La police sud-africaine a confirmé l’interpellation du militant panafricaniste béninois Kèmi Séba, de son vrai nom Stellio Gilles Robert Capo Chichi, survenue le mercredi 15 avril 2026 à Pretoria. Selon un communiqué officiel des forces de sécurité, trois personnes ont été interpellées au cours de l’opération qui a eu lieu dans un centre commercial de la capitale administrative, à savoir : Kèmi Séba, l’un de ses fils et un individu présenté comme un intermédiaire.
Les faits reprochés s’inscrivent dans le cadre strict de la législation nationale sur l’immigration et le contrôle des frontières. Les autorités policières évoquent des faits présumés de facilitation de passage illégal de frontière entre l’Afrique du Sud et le Zimbabwe, via le fleuve Limpopo. Les enquêteurs indiquent que le facilitateur aurait perçu une somme de 250 000 rands pour organiser cette traversée irrégulière.

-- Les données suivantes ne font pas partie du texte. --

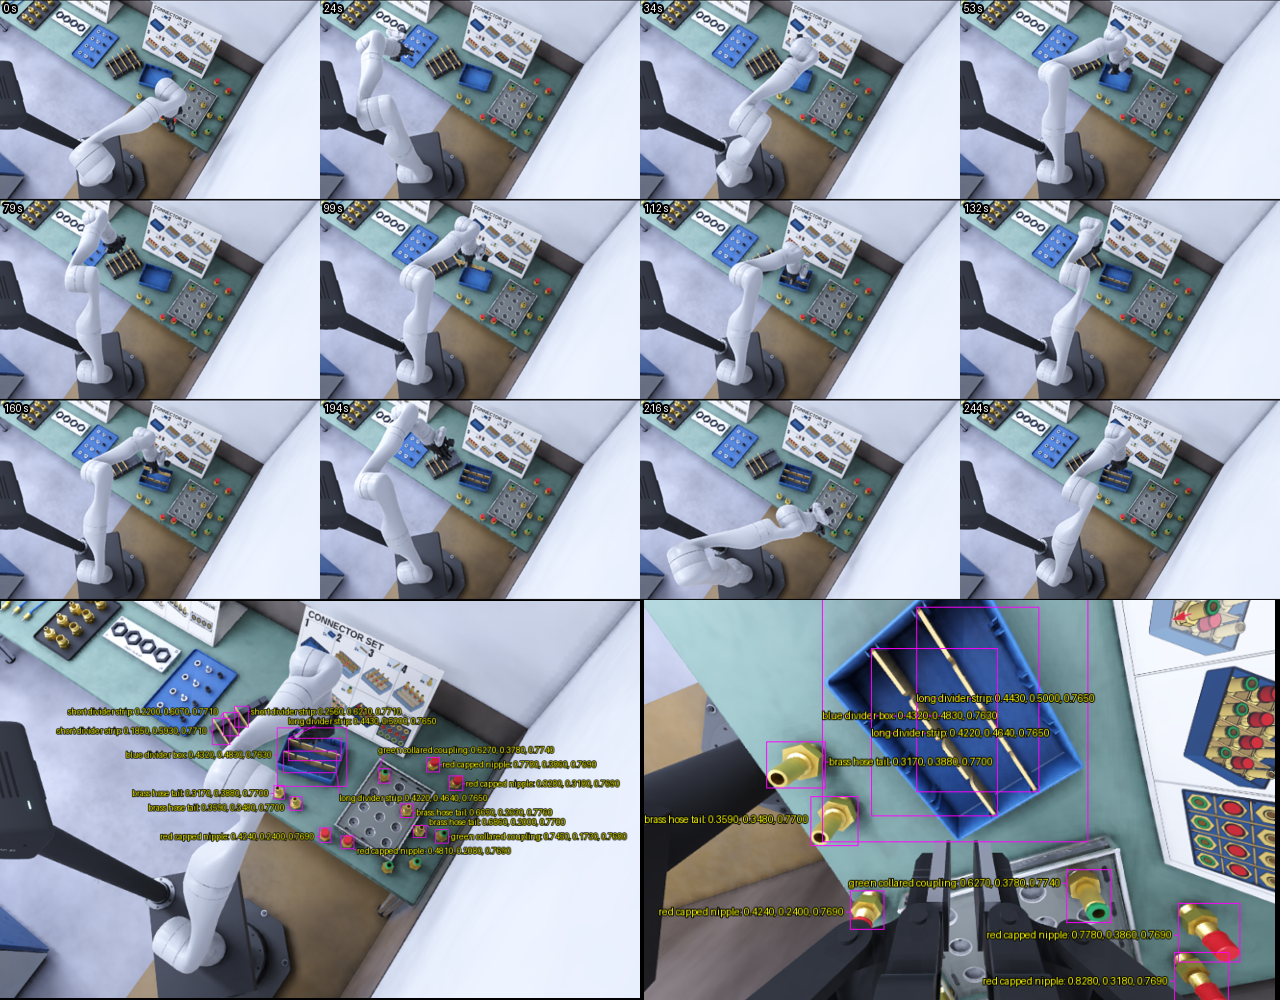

Selon les éléments recueillis, le groupe projetait de poursuivre son déplacement après une étape au Zimbabwe, avec une destination finale hors du continent africain. Mal à eux, cette zone frontalière du Limpopo est régulièrement placée sous haute surveillance par les autorités sud-africaines en raison des flux migratoires non autorisés.
Les trois suspects ont été placés en garde à vue après leur interpellation, puis présentés à la justice. Dans l’attente, ils ont été maintenus en détention provisoire et leur comparution a été renvoyée au 20 avril 2026.
Dans une démarche s’inscrivant dans un contexte judiciaire plus large, la police sud-africaine a confirmé l’existence d’une procédure d’extradition en cours visant Kèmi Séba. Il faut rappeler qu’au Bénin, un mandat d’arrêt international avait déjà été émis à son encontre en décembre 2025 pour des faits qualifiés par la justice béninoise d’apologie de coup d’État.
Cependant, la justice sud-africaine devra statuer en priorité sur les infractions liées au franchissement illégal de frontière avant d’examiner toute demande d’extradition. Ce processus suppose une coopération judiciaire encadrée par les accords et conventions internationaux en vigueur.
En attendant une éventuelle réaction officielle du côté des avocats ou de l’entourage du militant, la prochaine audience prévue pour le 20 avril, devrait permettre de clarifier les suites de la procédure.